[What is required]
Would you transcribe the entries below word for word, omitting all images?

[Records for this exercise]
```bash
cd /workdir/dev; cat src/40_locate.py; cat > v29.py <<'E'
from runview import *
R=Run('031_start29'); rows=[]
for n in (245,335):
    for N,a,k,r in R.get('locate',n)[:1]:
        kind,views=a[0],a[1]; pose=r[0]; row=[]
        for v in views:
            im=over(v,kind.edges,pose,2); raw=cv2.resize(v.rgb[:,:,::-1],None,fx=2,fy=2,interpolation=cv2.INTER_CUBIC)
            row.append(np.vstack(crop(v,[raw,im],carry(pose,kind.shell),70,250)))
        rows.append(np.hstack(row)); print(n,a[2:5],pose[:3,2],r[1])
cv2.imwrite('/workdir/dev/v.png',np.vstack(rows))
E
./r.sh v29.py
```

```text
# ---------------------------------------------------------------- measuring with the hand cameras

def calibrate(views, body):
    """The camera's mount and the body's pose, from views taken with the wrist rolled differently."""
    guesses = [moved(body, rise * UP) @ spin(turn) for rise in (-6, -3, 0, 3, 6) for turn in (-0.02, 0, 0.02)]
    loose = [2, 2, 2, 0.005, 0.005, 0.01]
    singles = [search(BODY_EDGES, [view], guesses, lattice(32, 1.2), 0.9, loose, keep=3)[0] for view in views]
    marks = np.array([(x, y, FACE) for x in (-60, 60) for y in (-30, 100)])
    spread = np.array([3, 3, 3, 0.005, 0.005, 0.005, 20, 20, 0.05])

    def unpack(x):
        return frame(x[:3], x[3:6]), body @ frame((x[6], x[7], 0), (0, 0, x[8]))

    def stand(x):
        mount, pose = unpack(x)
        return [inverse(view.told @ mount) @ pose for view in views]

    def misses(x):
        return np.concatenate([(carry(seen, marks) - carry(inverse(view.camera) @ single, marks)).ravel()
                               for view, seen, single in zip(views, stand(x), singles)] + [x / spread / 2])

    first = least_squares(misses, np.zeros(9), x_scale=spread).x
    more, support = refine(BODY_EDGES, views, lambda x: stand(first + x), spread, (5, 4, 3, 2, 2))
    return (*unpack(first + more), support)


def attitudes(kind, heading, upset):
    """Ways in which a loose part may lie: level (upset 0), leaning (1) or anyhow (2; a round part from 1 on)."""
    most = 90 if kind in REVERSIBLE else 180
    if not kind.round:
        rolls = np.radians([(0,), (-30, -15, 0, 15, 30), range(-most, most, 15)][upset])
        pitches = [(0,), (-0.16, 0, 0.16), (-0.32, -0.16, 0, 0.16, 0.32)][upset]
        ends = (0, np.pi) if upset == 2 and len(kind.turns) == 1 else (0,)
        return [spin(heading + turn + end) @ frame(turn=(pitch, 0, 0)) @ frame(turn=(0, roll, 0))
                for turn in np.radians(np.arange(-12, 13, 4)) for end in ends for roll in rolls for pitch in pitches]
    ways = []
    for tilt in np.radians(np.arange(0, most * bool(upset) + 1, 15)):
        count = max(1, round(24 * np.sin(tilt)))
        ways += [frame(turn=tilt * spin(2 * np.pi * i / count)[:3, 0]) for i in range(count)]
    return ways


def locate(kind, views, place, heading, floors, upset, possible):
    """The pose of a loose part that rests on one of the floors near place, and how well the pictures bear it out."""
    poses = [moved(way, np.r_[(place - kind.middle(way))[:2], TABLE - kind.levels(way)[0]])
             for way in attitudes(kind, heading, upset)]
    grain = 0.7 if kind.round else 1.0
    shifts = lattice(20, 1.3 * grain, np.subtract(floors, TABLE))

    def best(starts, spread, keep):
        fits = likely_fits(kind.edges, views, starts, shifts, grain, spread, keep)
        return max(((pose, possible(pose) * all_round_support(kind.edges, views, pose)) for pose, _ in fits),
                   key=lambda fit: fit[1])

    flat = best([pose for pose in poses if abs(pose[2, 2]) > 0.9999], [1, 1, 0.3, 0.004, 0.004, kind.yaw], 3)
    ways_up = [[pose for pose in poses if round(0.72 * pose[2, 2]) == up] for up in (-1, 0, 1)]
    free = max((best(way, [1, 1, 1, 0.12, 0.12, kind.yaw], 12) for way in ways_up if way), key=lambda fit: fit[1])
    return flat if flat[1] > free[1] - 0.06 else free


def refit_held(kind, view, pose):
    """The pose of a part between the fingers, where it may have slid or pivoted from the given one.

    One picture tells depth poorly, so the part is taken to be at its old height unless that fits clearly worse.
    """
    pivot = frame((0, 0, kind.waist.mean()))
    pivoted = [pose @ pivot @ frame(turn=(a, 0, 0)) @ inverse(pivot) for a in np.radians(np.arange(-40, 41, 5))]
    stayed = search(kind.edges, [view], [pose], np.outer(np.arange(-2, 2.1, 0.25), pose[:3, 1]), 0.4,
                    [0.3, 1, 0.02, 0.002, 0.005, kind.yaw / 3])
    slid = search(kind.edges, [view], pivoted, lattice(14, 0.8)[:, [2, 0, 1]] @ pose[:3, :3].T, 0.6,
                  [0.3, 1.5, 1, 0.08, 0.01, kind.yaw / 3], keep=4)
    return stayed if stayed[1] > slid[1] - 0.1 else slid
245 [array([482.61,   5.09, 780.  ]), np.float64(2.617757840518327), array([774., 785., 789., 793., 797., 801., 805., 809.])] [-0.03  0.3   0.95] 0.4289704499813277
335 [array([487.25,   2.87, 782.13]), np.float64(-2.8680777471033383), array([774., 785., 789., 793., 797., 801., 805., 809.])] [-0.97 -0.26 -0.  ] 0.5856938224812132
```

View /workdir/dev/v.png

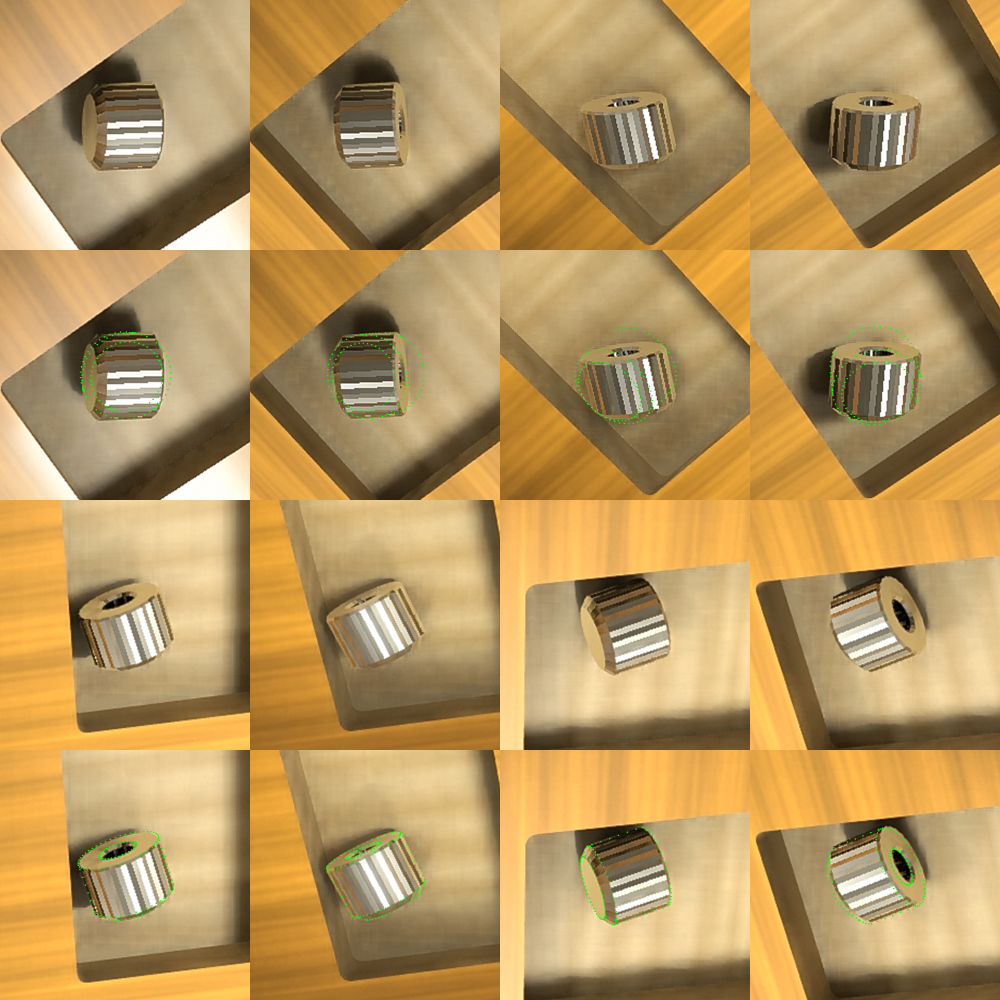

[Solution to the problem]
```bash
cd /workdir/dev; cat src/40_locate.py; cat > v29.py <<'E'
from runview import *
R=Run('031_start29'); rows=[]
for n in (245,335):
    for N,a,k,r in R.get('locate',n)[:1]:
        kind,views=a[0],a[1]; pose=r[0]; row=[]
        for v in views:
            im=over(v,kind.edges,pose,2); raw=cv2.resize(v.rgb[:,:,::-1],None,fx=2,fy=2,interpolation=cv2.INTER_CUBIC)
            row.append(np.vstack(crop(v,[raw,im],carry(pose,kind.shell),70,250)))
        rows.append(np.hstack(row)); print(n,a[2:5],pose[:3,2],r[1])
cv2.imwrite('/workdir/dev/v.png',np.vstack(rows))
E
./r.sh v29.py
```

```text
# ---------------------------------------------------------------- measuring with the hand cameras

def calibrate(views, body):
    """The camera's mount and the body's pose, from views taken with the wrist rolled differently."""
    guesses = [moved(body, rise * UP) @ spin(turn) for rise in (-6, -3, 0, 3, 6) for turn in (-0.02, 0, 0.02)]
    loose = [2, 2, 2, 0.005, 0.005, 0.01]
    singles = [search(BODY_EDGES, [view], guesses, lattice(32, 1.2), 0.9, loose, keep=3)[0] for view in views]
    marks = np.array([(x, y, FACE) for x in (-60, 60) for y in (-30, 100)])
    spread = np.array([3, 3, 3, 0.005, 0.005, 0.005, 20, 20, 0.05])

    def unpack(x):
        return frame(x[:3], x[3:6]), body @ frame((x[6], x[7], 0), (0, 0, x[8]))

    def stand(x):
        mount, pose = unpack(x)
        return [inverse(view.told @ mount) @ pose for view in views]

    def misses(x):
        return np.concatenate([(carry(seen, marks) - carry(inverse(view.camera) @ single, marks)).ravel()
                               for view, seen, single in zip(views, stand(x), singles)] + [x / spread / 2])

    first = least_squares(misses, np.zeros(9), x_scale=spread).x
    more, support = refine(BODY_EDGES, views, lambda x: stand(first + x), spread, (5, 4, 3, 2, 2))
    return (*unpack(first + more), support)


def attitudes(kind, heading, upset):
    """Ways in which a loose part may lie: level (upset 0), leaning (1) or anyhow (2; a round part from 1 on)."""
    most = 90 if kind in REVERSIBLE else 180
    if not kind.round:
        rolls = np.radians([(0,), (-30, -15, 0, 15, 30), range(-most, most, 15)][upset])
        pitches = [(0,), (-0.16, 0, 0.16), (-0.32, -0.16, 0, 0.16, 0.32)][upset]
        ends = (0, np.pi) if upset == 2 and len(kind.turns) == 1 else (0,)
        return [spin(heading + turn + end) @ frame(turn=(pitch, 0, 0)) @ frame(turn=(0, roll, 0))
                for turn in np.radians(np.arange(-12, 13, 4)) for end in ends for roll in rolls for pitch in pitches]
    ways = []
    for tilt in np.radians(np.arange(0, most * bool(upset) + 1, 15)):
        count = max(1, round(24 * np.sin(tilt)))
        ways += [frame(turn=tilt * spin(2 * np.pi * i / count)[:3, 0]) for i in range(count)]
    return ways


def locate(kind, views, place, heading, floors, upset, possible):
    """The pose of a loose part that rests on one of the floors near place, and how well the pictures bear it out."""
    poses = [moved(way, np.r_[(place - kind.middle(way))[:2], TABLE - kind.levels(way)[0]])
             for way in attitudes(kind, heading, upset)]
    grain = 0.7 if kind.round else 1.0
    shifts = lattice(20, 1.3 * grain, np.subtract(floors, TABLE))

    def best(starts, spread, keep):
        fits = likely_fits(kind.edges, views, starts, shifts, grain, spread, keep)
        return max(((pose, possible(pose) * all_round_support(kind.edges, views, pose)) for pose, _ in fits),
                   key=lambda fit: fit[1])

    flat = best([pose for pose in poses if abs(pose[2, 2]) > 0.9999], [1, 1, 0.3, 0.004, 0.004, kind.yaw], 3)
    ways_up = [[pose for pose in poses if round(0.72 * pose[2, 2]) == up] for up in (-1, 0, 1)]
    free = max((best(way, [1, 1, 1, 0.12, 0.12, kind.yaw], 12) for way in ways_up if way), key=lambda fit: fit[1])
    return flat if flat[1] > free[1] - 0.06 else free


def refit_held(kind, view, pose):
    """The pose of a part between the fingers, where it may have slid or pivoted from the given one.

    One picture tells depth poorly, so the part is taken to be at its old height unless that fits clearly worse.
    """
    pivot = frame((0, 0, kind.waist.mean()))
    pivoted = [pose @ pivot @ frame(turn=(a, 0, 0)) @ inverse(pivot) for a in np.radians(np.arange(-40, 41, 5))]
    stayed = search(kind.edges, [view], [pose], np.outer(np.arange(-2, 2.1, 0.25), pose[:3, 1]), 0.4,
                    [0.3, 1, 0.02, 0.002, 0.005, kind.yaw / 3])
    slid = search(kind.edges, [view], pivoted, lattice(14, 0.8)[:, [2, 0, 1]] @ pose[:3, :3].T, 0.6,
                  [0.3, 1.5, 1, 0.08, 0.01, kind.yaw / 3], keep=4)
    return stayed if stayed[1] > slid[1] - 0.1 else slid
245 [array([482.61,   5.09, 780.  ]), np.float64(2.617757840518327), array([774., 785., 789., 793., 797., 801., 805., 809.])] [-0.03  0.3   0.95] 0.4289704499813277
335 [array([487.25,   2.87, 782.13]), np.float64(-2.8680777471033383), array([774., 785., 789., 793., 797., 801., 805., 809.])] [-0.97 -0.26 -0.  ] 0.5856938224812132
```

View /workdir/dev/v.png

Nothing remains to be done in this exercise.